- Inspiring Body of Christ Church
- Location: Dallas, Texas
- Country: United States
- Denomination: Non-denominational
- Website: www.ibocchurch.org

History
- Founded: 1990; 36 years ago

Clergy
- Pastor: Rickie Rush

= Inspiring Body of Christ Church =

The Inspiring Body of Christ Church (IBOC) is a non-denominational megachurch in Dallas, Texas in the United States. A survey by Outreach Magazine in 2008 ranked the church 87th in the US based on weekly attendance of 7,500 and has since grown to 15,000 members. It describes itself as a "high praising, high worship, Bible believing church". The pastor is Rickie Rush.

==History==
The church was founded and organized by Pastor Rickie Rush and nine others in 1990. Its first service was in October 1990.
In 1991, the church bought its first building, the former Southern Bible Institute.
In 2009, the church moved to its present location, a 176000 sqft facility on a 36 acre campus.

In 1995, it formed a radio ministry. On October 3, 1999, the IBOC church relocated to a $6 million, 176,000-square-foot campus in Dallas, Texas. The facility has an ice cream parlor, movie theater, fitness center, racquetball courts, bowling lanes, and a bridal venue. In 2000, the church opened the IBOC Children's College for pre-schoolers, and in 2001 opened the IBOC Christian Academy for grades one to four.

On November 26, 2009, IBOC moved into a new worship center featuring a 5,000-seat sanctuary, an aquarium, a chapel, children's facilities, a restaurant, and a gift shop. The aquarium is the largest privately owned aquarium in the United States, holding 75,000 gallons of water, and was featured on Animal Planet's show, Tanked.

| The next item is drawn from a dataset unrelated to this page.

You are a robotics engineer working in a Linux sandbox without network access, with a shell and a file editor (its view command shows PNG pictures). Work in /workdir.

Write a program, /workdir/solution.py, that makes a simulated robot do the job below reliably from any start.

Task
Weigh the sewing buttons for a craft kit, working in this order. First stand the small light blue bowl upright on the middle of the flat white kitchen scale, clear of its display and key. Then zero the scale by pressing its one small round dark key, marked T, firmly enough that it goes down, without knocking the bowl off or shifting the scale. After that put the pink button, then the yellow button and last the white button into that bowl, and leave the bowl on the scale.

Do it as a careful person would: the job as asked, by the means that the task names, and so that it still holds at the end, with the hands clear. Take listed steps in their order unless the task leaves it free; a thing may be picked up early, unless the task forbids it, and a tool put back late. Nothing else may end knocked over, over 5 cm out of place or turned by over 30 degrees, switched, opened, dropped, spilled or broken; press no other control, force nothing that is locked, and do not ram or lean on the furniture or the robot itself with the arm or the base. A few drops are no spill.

At IBOC in January 2017, Veteran Dallas County Deputy Tracey Gully took the oath of office as Dallas County Precinct 1 Constable. Gulley is the first African-American Female Constable elected in Dallas County history.

In April 2020, Pastor Rush was among the list of Dallas faith leaders who signed a letter in support of keeping churches closed to reduce the spread of the coronavirus.

The funeral service for 9-year-old for Ezra Blount, the youngest victim of the tragedy at the Astroworld Festival, was held at the Inspiring Body of Christ Church in Dallas in November 2021.

==Community Outreach==

In response to a shooting that claimed the lives of five Dallas police officers, Pastor Rush founded the All Male Leadership Academy. Each level consists of 15 classes spanning four months, and topics include suicide prevention, marriage, anxiety, singleness, depression, child-rearing, and strength. On December 30, 2016, the first class of 302 men completed the first level of training.

On July 30, 2017, IBOC and Pastor Rickie Rush held a candlelight vigil for all of the young, unknown victims of tragic, untimely deaths. During the event, the church offered support to parents, siblings, and friends grieving the loss of a young person close to them.

In November 2020, the church donated over 1,000 turkeys and over 2,000 boxes of fresh food for those in need during the thanksgiving season.

In December 2020, the church committed $100,000 to senior citizens for rental assistance.